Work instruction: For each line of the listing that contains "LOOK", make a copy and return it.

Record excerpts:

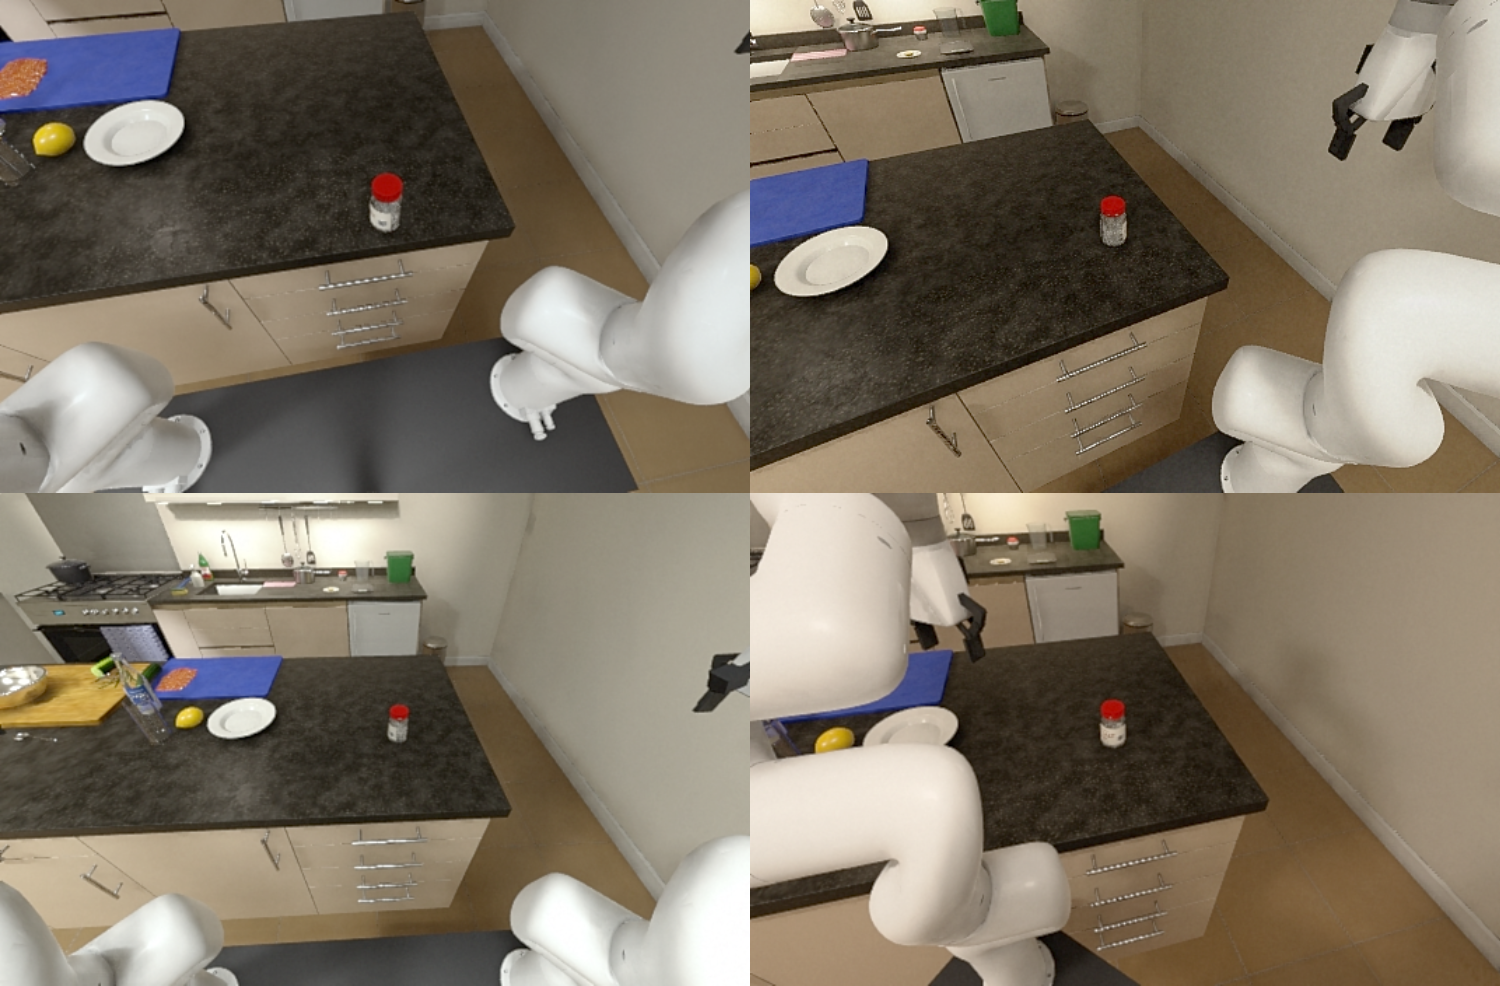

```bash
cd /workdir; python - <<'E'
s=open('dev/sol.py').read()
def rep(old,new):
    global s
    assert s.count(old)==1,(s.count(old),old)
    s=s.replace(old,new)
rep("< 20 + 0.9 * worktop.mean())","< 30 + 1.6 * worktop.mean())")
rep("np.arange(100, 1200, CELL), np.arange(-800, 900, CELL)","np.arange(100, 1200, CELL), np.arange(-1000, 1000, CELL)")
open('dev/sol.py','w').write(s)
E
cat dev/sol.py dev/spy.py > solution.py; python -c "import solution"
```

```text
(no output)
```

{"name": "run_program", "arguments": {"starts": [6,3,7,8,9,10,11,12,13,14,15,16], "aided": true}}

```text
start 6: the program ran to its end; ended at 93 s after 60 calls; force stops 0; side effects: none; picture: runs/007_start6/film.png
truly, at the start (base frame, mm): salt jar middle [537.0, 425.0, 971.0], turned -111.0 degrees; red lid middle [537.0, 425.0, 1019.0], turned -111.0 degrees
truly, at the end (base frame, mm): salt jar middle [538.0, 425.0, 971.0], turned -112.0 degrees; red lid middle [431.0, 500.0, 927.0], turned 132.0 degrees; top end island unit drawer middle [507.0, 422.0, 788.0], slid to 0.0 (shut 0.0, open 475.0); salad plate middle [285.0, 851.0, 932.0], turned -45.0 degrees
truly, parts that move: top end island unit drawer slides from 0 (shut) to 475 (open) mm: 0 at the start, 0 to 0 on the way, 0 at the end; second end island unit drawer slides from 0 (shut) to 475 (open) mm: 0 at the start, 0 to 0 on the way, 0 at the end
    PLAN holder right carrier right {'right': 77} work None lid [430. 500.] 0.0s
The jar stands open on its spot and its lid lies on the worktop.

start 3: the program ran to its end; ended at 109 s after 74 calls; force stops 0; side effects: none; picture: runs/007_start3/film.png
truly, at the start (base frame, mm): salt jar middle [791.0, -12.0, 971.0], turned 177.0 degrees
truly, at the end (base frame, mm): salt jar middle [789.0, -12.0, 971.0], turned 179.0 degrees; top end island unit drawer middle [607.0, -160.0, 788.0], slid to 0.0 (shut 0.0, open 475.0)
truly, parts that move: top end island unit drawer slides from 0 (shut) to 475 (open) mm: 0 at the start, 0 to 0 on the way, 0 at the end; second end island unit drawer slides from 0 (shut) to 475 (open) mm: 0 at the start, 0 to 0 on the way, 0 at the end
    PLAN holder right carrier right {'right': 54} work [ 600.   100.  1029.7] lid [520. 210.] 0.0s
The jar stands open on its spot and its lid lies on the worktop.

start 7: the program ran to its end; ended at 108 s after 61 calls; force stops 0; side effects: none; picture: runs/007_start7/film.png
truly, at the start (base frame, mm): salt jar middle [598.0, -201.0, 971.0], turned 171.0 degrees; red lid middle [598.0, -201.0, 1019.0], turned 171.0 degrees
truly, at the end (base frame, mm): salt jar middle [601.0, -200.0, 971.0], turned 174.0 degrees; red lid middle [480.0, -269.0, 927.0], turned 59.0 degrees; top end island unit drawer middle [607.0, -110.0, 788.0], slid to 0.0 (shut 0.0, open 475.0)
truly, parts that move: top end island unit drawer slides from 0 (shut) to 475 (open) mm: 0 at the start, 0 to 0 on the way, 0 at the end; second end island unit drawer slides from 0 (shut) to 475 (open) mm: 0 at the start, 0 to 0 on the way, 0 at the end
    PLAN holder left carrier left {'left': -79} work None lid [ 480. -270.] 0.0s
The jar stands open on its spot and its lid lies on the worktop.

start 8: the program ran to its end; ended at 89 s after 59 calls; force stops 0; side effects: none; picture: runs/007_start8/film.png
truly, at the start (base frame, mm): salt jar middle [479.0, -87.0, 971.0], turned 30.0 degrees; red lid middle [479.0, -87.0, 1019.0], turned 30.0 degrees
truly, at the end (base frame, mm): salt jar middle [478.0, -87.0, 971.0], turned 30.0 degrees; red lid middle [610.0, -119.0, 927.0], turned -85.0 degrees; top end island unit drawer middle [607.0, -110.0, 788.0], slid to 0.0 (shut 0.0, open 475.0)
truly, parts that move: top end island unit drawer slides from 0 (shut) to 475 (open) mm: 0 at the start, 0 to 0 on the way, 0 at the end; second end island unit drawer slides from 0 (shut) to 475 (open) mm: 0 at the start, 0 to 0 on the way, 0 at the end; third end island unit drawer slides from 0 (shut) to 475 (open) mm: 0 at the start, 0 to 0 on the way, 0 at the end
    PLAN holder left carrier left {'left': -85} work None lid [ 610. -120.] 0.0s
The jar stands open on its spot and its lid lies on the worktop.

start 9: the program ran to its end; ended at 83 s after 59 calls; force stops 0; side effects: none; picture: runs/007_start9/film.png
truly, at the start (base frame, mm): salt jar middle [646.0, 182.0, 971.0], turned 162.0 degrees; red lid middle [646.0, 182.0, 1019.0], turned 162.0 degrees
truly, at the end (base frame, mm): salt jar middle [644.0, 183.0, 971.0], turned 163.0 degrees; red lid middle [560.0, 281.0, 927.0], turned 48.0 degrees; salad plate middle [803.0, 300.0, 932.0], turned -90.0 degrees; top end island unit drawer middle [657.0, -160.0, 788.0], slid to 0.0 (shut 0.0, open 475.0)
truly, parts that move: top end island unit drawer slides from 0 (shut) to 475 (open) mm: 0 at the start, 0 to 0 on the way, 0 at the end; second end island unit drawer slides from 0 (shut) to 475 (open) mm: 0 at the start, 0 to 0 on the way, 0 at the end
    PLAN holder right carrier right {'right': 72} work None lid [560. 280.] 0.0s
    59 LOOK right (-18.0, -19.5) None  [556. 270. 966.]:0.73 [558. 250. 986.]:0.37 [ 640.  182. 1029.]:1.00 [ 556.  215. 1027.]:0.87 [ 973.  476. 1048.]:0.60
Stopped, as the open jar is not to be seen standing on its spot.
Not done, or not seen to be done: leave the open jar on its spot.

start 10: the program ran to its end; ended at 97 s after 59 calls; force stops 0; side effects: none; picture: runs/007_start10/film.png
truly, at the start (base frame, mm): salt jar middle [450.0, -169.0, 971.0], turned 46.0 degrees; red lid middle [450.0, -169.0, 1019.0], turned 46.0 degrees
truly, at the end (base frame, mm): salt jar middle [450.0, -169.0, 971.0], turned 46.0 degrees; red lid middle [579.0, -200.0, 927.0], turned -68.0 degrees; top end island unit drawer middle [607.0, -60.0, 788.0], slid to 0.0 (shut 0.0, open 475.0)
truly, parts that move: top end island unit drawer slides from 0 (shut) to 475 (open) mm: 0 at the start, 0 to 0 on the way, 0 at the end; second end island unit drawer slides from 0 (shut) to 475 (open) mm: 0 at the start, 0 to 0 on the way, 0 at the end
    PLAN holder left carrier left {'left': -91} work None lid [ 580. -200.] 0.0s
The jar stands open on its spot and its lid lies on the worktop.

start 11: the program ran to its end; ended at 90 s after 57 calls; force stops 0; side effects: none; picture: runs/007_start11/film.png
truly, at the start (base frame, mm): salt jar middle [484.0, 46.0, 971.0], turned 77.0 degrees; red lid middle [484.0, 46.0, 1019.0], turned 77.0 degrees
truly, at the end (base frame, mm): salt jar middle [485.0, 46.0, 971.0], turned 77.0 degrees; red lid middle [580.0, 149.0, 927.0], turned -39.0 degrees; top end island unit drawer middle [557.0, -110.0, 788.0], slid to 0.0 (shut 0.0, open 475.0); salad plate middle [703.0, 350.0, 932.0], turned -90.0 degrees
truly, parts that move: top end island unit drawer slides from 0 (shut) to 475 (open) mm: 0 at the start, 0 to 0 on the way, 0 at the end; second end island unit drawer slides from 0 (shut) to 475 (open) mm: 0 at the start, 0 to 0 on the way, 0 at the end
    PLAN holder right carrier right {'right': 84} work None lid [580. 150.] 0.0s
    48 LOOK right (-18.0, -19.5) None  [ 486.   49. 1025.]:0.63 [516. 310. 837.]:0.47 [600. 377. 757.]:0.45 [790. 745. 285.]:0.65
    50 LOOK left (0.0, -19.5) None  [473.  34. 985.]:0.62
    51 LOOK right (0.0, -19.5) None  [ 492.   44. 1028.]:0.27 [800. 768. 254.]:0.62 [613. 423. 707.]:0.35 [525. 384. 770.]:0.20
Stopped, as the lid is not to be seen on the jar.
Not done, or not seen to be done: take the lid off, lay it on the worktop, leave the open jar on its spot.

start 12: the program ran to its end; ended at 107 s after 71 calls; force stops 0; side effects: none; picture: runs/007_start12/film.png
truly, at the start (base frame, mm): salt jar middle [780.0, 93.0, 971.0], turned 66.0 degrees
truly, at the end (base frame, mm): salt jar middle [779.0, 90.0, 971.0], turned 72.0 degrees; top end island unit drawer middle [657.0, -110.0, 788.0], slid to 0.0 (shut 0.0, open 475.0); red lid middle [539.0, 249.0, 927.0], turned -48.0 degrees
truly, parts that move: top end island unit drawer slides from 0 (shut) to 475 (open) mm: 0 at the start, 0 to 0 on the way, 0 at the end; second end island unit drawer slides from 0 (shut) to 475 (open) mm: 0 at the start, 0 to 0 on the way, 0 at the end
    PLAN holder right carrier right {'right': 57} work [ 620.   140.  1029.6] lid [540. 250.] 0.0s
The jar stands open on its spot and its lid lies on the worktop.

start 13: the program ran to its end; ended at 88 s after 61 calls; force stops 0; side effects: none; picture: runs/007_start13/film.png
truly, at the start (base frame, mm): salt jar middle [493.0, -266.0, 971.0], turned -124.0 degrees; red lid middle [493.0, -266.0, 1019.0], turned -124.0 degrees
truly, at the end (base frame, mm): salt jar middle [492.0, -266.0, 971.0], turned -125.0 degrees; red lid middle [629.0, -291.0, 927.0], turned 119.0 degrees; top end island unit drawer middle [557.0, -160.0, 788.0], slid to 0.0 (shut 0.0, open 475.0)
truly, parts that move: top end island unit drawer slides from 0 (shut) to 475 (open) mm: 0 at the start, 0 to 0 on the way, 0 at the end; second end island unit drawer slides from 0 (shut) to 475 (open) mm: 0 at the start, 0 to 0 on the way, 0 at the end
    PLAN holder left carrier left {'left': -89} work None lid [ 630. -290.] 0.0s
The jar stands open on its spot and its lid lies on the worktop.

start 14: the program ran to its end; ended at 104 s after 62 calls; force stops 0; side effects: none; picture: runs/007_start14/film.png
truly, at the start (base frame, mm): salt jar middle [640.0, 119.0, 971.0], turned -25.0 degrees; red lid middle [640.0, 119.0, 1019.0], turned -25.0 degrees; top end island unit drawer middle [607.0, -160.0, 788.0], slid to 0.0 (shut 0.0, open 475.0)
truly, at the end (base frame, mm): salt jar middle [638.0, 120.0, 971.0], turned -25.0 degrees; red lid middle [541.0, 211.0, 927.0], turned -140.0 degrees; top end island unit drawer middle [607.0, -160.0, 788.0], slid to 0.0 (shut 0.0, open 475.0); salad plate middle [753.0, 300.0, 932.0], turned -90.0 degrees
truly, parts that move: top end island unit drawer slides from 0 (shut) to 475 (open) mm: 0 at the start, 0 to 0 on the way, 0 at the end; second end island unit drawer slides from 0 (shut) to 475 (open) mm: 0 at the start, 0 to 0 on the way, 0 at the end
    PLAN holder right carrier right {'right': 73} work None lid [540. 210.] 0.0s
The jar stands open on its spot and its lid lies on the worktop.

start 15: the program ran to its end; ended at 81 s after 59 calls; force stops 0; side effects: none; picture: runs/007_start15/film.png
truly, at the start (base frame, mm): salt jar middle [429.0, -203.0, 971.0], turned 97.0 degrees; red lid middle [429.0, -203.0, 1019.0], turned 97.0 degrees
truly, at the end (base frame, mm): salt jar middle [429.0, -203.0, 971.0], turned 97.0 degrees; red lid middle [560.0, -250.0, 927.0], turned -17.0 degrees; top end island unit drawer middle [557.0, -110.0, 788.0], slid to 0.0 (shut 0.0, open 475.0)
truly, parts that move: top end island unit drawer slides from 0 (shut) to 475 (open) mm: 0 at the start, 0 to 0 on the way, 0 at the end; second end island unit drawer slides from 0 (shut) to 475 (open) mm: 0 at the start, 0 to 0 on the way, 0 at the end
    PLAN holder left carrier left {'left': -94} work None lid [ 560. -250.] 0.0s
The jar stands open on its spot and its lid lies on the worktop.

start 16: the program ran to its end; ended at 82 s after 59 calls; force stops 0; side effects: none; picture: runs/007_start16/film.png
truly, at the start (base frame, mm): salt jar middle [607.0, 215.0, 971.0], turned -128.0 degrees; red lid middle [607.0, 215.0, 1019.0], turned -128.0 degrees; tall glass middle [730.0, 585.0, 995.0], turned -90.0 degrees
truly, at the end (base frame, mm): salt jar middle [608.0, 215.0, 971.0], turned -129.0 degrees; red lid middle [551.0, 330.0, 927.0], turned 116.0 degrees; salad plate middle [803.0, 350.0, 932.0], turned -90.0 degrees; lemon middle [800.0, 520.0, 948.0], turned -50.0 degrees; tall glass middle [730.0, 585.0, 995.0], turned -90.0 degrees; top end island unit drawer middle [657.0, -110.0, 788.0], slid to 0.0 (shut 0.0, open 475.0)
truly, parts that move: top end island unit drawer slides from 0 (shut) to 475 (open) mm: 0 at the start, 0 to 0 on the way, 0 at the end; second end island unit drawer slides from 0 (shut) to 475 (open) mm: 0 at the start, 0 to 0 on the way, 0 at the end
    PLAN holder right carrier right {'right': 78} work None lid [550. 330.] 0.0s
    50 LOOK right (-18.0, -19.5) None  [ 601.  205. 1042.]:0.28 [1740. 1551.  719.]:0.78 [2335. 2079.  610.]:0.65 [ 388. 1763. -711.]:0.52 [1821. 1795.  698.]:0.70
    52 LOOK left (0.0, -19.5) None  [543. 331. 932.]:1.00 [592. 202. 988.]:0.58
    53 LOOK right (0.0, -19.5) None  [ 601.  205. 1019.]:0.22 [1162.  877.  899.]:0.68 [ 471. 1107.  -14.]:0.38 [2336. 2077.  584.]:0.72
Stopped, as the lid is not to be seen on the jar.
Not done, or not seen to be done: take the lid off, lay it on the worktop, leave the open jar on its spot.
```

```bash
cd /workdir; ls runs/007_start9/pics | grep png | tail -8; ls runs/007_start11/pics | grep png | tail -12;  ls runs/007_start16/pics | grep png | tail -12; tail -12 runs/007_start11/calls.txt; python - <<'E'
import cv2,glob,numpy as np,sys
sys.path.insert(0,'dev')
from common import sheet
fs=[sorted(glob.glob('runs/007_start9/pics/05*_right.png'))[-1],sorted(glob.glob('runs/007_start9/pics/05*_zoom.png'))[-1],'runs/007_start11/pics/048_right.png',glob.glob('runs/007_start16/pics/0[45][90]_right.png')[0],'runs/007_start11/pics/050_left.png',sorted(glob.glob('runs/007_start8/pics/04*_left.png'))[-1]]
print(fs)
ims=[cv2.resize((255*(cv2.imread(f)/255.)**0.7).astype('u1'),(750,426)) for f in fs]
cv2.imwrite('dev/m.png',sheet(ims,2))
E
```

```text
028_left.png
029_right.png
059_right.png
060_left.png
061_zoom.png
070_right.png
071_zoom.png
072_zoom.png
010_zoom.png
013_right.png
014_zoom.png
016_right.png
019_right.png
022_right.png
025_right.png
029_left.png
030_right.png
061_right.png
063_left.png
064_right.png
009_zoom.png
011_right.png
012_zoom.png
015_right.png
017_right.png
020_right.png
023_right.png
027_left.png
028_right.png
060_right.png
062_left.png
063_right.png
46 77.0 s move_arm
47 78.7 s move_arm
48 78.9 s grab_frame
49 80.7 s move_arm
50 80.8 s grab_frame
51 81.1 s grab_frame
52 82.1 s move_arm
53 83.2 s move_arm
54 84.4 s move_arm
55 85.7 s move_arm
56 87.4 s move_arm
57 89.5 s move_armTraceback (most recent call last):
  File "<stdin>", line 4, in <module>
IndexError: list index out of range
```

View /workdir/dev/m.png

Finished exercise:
    59 LOOK right (-18.0, -19.5) None  [556. 270. 966.]:0.73 [558. 250. 986.]:0.37 [ 640.  182. 1029.]:1.00 [ 556.  215. 1027.]:0.87 [ 973.  476. 1048.]:0.60
    48 LOOK right (-18.0, -19.5) None  [ 486.   49. 1025.]:0.63 [516. 310. 837.]:0.47 [600. 377. 757.]:0.45 [790. 745. 285.]:0.65
    50 LOOK left (0.0, -19.5) None  [473.  34. 985.]:0.62
    51 LOOK right (0.0, -19.5) None  [ 492.   44. 1028.]:0.27 [800. 768. 254.]:0.62 [613. 423. 707.]:0.35 [525. 384. 770.]:0.20
    50 LOOK right (-18.0, -19.5) None  [ 601.  205. 1042.]:0.28 [1740. 1551.  719.]:0.78 [2335. 2079.  610.]:0.65 [ 388. 1763. -711.]:0.52 [1821. 1795.  698.]:0.70
    52 LOOK left (0.0, -19.5) None  [543. 331. 932.]:1.00 [592. 202. 988.]:0.58
    53 LOOK right (0.0, -19.5) None  [ 601.  205. 1019.]:0.22 [1162.  877.  899.]:0.68 [ 471. 1107.  -14.]:0.38 [2336. 2077.  584.]:0.72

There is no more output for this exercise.